= Design elements =

Design elements are the foundation of any visual design. These include color, line, shape, texture, space, form and value.

== Color ==
Color is the result of light reflecting back from an object to our eyes. The color that our eyes perceive is determined by the pigment of the object itself. Color theory and the color wheel are often referred to when studying color combinations in visual design. Color is often deemed to be an important element of design as it is a universal language which presents the countless possibilities of visual communication. Color serves various purposes to contribute to the overall effectiveness of the design. It is used as an element to convey meaning and emotion, create visual hierarchy, enhance brand identity, improve readability and accessibility, create visual interest and appeal, differentiate information and elements, and make cultural and contextual significance.

Hue, saturation, and brightness are the three characteristics that describe color.

- Hue can simply be referred to as "color" as in red, yellow, or green.

=== Color theory in visual design ===
Color theory studies color mixing and color combinations. It is one of the first things that marked a progressive design approach. In visual design, designers refer to color theory as a body of practical guidance to achieving certain visual impacts with specific color combinations. Theoretical color knowledge is implemented in designs in order to achieve a successful color design.

==== Color harmony ====
Color harmony, often referred to as a "measure of aesthetics", studies which color combinations are harmonious and pleasing to the eye, and which color combinations are not. Color harmony is a main concern for designers given that colors always exist in the presence of other colors in form or space.

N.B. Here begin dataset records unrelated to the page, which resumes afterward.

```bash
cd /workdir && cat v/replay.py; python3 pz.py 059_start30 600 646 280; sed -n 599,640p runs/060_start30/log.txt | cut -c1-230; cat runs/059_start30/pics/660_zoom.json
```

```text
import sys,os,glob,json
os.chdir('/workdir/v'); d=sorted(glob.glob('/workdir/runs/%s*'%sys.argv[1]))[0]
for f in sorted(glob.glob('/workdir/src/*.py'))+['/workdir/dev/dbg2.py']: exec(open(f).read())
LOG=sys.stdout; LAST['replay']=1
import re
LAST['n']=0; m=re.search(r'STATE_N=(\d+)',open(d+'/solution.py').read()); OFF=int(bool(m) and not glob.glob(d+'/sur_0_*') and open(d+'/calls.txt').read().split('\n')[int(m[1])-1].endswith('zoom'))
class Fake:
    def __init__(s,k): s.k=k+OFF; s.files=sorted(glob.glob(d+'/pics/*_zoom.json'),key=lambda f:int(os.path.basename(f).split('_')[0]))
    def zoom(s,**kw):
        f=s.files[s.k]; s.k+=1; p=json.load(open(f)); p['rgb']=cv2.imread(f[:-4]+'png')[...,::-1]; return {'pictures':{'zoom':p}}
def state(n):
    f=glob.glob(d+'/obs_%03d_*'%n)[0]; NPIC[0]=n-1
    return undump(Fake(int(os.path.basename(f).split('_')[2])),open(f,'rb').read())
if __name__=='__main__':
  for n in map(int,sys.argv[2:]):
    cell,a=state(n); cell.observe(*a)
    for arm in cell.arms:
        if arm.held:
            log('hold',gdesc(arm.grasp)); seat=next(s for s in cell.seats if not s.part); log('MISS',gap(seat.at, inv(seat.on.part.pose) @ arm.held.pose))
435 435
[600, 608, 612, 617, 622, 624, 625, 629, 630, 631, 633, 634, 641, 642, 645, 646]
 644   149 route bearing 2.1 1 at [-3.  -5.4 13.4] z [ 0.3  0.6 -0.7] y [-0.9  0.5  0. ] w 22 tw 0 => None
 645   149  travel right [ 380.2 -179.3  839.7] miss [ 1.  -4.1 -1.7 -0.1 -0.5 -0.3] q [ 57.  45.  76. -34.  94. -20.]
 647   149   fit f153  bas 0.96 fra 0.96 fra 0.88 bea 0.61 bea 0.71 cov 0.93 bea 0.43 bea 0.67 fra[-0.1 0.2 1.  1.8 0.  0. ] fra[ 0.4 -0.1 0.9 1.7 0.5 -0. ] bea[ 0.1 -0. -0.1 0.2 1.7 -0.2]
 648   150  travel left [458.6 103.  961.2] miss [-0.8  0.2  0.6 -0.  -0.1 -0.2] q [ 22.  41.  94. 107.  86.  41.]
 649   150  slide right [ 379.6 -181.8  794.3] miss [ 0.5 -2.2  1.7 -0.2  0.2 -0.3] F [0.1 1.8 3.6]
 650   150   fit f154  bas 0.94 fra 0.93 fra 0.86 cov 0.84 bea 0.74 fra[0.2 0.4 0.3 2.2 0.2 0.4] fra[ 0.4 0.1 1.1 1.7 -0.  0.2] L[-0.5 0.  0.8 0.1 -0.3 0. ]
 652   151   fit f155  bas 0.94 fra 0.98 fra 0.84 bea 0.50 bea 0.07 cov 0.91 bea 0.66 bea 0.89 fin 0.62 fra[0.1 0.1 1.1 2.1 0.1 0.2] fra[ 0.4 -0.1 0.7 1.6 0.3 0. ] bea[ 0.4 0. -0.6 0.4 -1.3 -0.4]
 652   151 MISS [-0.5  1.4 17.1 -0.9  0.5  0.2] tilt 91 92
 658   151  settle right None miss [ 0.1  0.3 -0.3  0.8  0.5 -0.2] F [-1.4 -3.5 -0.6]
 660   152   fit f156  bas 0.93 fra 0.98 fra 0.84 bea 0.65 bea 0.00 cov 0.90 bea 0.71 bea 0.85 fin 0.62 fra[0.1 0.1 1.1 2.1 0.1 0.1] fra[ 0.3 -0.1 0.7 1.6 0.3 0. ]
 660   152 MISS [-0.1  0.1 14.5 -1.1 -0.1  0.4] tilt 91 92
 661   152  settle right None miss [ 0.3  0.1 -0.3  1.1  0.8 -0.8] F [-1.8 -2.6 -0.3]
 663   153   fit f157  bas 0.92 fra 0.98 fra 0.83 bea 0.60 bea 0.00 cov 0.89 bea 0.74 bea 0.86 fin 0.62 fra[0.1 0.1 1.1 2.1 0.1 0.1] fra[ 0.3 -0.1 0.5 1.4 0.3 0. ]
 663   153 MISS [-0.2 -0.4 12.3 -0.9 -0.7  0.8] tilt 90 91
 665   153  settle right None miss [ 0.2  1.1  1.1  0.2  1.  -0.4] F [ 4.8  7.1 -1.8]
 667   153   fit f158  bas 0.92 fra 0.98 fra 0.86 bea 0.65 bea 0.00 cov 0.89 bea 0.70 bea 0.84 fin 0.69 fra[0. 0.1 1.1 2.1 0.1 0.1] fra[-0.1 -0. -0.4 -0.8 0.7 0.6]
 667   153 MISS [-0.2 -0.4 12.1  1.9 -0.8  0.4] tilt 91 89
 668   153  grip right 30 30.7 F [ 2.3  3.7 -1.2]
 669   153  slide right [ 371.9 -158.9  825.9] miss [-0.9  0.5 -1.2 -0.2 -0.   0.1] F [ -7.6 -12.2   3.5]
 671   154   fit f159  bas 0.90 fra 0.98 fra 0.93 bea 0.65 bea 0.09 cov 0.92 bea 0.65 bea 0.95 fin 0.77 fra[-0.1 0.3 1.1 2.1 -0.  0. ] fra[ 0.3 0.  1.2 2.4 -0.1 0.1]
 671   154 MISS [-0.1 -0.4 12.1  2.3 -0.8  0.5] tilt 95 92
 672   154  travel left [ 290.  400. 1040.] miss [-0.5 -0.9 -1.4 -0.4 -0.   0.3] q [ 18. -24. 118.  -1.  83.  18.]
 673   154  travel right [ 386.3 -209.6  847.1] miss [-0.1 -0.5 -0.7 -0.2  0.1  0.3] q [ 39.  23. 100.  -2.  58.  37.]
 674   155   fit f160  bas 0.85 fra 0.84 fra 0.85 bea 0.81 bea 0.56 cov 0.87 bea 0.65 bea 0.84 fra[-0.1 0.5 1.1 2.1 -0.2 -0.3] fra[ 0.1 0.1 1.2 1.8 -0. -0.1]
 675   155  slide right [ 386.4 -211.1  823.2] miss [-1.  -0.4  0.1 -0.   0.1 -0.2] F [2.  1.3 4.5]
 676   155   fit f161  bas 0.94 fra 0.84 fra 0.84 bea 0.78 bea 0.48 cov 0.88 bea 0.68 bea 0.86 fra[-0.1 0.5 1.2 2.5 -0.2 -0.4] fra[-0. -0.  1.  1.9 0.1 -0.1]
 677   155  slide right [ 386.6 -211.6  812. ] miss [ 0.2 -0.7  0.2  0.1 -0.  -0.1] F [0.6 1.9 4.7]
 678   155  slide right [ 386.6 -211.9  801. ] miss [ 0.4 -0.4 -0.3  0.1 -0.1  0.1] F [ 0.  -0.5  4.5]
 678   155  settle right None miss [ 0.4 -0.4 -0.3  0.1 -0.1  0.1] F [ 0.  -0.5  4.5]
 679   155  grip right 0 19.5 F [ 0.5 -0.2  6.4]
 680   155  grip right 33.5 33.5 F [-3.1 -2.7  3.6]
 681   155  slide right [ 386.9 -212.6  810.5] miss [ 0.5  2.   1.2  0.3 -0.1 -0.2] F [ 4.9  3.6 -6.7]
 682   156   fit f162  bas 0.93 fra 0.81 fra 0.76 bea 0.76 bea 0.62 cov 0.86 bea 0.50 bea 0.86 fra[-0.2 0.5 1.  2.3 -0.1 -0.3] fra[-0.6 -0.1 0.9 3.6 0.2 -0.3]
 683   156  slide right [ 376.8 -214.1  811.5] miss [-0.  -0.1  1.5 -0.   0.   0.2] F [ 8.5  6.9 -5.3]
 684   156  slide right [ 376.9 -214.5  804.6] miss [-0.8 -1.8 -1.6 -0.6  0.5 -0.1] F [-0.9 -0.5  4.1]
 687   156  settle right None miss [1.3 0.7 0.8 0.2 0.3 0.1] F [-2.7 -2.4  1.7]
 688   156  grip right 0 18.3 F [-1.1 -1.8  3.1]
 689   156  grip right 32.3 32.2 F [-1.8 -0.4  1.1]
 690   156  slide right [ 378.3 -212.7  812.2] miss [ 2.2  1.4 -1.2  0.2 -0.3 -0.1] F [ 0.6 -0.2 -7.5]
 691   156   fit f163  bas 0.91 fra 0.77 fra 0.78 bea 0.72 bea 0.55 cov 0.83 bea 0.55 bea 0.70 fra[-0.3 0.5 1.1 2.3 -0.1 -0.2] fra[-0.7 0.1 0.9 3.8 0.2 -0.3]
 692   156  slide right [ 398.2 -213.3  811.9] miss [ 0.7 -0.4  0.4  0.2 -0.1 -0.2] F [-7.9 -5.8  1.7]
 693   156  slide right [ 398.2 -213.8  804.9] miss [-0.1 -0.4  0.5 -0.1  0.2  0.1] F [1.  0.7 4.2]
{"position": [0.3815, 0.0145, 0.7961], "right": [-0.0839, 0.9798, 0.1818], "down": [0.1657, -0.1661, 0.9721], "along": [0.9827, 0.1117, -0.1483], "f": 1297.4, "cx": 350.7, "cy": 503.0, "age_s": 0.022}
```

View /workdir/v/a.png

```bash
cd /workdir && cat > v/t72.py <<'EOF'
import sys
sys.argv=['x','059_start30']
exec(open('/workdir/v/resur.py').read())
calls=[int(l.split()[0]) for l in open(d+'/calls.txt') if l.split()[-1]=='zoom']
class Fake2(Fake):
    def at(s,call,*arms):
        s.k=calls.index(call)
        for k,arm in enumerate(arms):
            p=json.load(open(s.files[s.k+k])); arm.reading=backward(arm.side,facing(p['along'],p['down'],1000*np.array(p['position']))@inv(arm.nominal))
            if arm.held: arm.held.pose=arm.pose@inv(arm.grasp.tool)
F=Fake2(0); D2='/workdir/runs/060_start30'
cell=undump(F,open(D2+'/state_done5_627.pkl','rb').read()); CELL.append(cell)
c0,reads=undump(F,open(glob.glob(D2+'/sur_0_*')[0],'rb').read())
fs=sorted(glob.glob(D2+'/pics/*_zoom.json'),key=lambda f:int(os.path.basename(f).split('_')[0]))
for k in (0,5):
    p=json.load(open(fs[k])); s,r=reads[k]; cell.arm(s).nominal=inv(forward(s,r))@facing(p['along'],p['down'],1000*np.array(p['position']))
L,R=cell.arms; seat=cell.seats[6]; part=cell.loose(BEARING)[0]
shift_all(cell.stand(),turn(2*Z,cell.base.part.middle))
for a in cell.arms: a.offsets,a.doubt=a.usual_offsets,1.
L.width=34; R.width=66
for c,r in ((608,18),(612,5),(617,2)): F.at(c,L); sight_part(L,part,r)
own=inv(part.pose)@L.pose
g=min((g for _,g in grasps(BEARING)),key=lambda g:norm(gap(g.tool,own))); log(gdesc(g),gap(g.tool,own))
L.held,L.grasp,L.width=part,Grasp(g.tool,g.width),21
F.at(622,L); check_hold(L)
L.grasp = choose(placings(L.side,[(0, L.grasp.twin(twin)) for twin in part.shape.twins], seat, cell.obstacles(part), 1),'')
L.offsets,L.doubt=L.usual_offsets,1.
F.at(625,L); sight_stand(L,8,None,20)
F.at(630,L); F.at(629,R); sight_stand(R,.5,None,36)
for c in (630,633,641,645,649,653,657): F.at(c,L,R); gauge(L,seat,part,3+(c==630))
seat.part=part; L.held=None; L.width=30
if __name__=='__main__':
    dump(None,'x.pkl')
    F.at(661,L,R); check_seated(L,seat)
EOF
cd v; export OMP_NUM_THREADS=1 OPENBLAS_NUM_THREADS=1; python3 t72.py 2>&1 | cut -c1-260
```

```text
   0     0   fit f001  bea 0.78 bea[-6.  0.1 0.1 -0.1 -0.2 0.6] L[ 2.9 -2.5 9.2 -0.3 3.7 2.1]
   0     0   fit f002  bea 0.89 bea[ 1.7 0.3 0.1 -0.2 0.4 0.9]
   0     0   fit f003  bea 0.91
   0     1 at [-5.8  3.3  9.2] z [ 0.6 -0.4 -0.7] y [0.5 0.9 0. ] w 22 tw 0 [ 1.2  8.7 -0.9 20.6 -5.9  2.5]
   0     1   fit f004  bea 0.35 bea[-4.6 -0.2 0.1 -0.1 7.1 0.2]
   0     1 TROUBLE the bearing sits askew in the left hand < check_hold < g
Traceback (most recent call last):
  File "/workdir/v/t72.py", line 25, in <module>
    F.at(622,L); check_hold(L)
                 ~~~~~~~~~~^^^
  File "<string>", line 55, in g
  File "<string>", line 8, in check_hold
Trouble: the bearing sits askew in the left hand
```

When a designer harmonizes colors, the relationships among a set of colors are enhanced to increase the way they complement one another. Colors are harmonized to achieve a balanced, unified, and aesthetically pleasing effect for the viewer.

Color harmony is achieved in a variety of ways, some of which consist of combining a set of colors that share the same hue, or a set of colors that share the same values for two of the three color characteristics (hue, saturation, brightness). Color harmony can also be achieved by simply combining colors that are considered compatible with one another as represented in the color wheel.

==== Color contrasts ====
Color contrasts are studied with a pair of colors, as opposed to color harmony, which studies a set of colors. In color contrasting, two colors with perceivable differences in aspects, such as luminance or saturation, are placed side by side to create contrast.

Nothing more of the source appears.